Question: which are the 'most important' / 'most commonly used' modifiers which should be included in a search-exercise ? @Alexander Zautke will be digging through the logs of the popular test servers at some point in the future to see what's being used, right now I'm asking for your opinion. :missing, :contains, :text are already on my list, what else ?
Grahame Grieve (Aug 30 2018 at 22:36):
every modifier has a real use case. But some are specialist. I'd consider addng :exact to your list
Grahame Grieve (Aug 30 2018 at 22:37):
and most definitely :in
Grahame Grieve (Aug 30 2018 at 22:37):
and :[type] is necessary syntactically in chained searches
Grahame Grieve (Aug 30 2018 at 22:37):
:below for codes, as well. and maybe URIs
René Spronk (Aug 31 2018 at 07:17):
I'll briefly cover :in and :below in a terminology-oriented module, too tricky for a generic search module. Search exercises currently use :exact :missing and :[type]

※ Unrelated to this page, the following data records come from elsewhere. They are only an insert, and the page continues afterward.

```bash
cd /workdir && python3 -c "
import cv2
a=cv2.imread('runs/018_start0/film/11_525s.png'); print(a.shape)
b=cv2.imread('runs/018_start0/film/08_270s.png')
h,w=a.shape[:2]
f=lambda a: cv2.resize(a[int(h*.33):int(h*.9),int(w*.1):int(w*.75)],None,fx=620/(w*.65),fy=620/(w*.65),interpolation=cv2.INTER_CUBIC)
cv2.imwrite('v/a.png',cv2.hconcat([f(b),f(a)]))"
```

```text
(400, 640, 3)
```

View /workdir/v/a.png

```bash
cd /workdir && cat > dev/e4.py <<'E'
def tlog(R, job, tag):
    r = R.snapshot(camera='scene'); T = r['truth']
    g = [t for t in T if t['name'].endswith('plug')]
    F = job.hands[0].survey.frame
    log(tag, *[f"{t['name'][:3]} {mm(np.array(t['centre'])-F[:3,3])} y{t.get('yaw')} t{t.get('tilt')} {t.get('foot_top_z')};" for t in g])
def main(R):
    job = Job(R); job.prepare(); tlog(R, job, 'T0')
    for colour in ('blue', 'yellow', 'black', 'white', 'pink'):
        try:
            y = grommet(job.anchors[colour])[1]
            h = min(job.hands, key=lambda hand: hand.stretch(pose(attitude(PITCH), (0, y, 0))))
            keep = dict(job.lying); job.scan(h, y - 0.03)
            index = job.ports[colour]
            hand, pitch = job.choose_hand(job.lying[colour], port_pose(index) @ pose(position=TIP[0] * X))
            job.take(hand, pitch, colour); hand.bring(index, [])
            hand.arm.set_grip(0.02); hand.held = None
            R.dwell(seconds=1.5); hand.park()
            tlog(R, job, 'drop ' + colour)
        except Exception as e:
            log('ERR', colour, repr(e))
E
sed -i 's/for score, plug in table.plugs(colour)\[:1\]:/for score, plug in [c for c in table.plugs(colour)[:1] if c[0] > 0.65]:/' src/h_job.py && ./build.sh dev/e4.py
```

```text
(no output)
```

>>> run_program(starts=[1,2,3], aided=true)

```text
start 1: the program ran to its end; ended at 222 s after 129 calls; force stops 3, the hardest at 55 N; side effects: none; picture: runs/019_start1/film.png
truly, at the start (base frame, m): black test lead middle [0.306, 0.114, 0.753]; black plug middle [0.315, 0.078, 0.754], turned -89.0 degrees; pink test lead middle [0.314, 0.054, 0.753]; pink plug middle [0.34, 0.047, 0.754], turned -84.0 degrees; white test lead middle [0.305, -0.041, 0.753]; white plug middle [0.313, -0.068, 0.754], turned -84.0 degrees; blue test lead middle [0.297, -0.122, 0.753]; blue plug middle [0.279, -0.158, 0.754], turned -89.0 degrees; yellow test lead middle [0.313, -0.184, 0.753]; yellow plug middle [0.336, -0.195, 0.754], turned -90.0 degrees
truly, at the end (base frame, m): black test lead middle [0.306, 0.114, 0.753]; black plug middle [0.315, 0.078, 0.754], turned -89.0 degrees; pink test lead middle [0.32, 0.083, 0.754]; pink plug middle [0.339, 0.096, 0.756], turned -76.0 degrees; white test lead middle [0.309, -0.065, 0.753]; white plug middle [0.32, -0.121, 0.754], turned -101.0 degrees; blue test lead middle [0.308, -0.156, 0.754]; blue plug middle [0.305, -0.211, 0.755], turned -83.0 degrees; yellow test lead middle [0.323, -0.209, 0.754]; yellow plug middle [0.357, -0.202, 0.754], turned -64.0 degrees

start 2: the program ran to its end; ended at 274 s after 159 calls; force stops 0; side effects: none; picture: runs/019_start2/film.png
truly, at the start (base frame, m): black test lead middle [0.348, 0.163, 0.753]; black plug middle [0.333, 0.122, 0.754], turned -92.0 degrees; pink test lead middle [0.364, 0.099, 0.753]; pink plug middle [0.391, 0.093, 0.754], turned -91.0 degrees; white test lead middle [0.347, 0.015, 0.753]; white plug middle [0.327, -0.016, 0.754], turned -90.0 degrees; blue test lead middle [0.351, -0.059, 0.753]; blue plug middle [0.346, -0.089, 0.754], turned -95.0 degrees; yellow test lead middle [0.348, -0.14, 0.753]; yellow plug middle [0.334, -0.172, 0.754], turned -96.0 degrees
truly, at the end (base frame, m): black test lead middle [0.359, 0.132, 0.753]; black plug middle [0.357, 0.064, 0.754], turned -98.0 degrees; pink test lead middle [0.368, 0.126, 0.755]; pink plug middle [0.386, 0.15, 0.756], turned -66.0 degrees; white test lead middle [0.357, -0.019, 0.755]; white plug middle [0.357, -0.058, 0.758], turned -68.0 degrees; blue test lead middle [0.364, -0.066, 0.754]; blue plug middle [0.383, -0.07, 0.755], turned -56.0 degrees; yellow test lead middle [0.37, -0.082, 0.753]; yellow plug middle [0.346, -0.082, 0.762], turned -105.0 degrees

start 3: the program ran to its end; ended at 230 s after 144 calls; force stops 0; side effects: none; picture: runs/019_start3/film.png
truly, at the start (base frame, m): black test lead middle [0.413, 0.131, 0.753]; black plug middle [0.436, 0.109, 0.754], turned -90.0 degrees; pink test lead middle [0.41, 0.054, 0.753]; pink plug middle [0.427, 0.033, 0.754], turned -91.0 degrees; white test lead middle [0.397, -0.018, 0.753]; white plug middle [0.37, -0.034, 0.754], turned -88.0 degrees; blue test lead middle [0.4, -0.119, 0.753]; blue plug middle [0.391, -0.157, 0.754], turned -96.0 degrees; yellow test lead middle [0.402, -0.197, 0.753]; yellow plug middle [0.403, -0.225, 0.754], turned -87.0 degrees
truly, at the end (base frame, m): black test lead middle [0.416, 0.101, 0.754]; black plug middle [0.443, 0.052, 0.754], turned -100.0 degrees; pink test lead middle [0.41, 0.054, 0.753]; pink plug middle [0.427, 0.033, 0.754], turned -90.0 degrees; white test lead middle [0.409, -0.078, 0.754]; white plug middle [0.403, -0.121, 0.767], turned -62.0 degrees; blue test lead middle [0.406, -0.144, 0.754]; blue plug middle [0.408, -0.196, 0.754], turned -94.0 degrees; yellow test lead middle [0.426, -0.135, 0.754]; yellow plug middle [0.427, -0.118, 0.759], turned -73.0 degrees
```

Grahame Grieve (Aug 31 2018 at 07:22):
if :in is too tricky, then we've done something wrong; searching for all observations in a set of codes is just fundamental
René Spronk (Sep 01 2018 at 14:14):
:in in and of itself isn't too tricky, but in general (true for any standard we provide training courses for) terminologies and concepts like value sets, bindings, let alone expansions and ontological relationships are a hard sell to an audience interested in the overview of a standard.
There are two areas where (as a trainer) we feel we're covering a required subject, without the there being a lot of enthusiasm about the subject with the attendees, and those are terminologies and security. In my book all attendees need to be aware of value sets, expansions, and ontological relationships. Not all of my fellow tutors/trainers actually agree with me on this, they think it's too complex for an overview training course. We've also removed any coverage related to the 'creation of profiles' (we do cover 'use of profiles') - the % of implementers who have an interest in this is just too small. We do however have a separate training course related to profiling and the creation of IGs, however there's not a lot of uptake.
David Hay (Sep 01 2018 at 18:43):
Interested to know the 'type' of attendee you get in your courses - in particular technical vs clinical...
Grahame Grieve (Sep 01 2018 at 20:30):
terminologies is an interesting subject. FHIR has quite deliberately normalised terminology use, and not all the community has come along for the ride. All along, we've seen infrastructure, tooling, profiles, implementation guides, training courses, implementations that are well advanced in their 'conformance' handing (elements on / off) but rudimentary in their terminology management, as if this somehow actually works. And by the same token, we've also seen (and still see) terminology participants who are caught unawares by the breadth of the way that we use terminology
Grahame Grieve (Sep 01 2018 at 20:30):
there's an inherent weirdness in people not being interested in security
René Spronk (Sep 02 2018 at 12:11):
@David Hay mainly non-clinical. Hospital IT departments, vendors, project managers, systems managers, help desk employees, interface specialists - a fairly wide range of backgrounds, but mostly not primarily clinically focused.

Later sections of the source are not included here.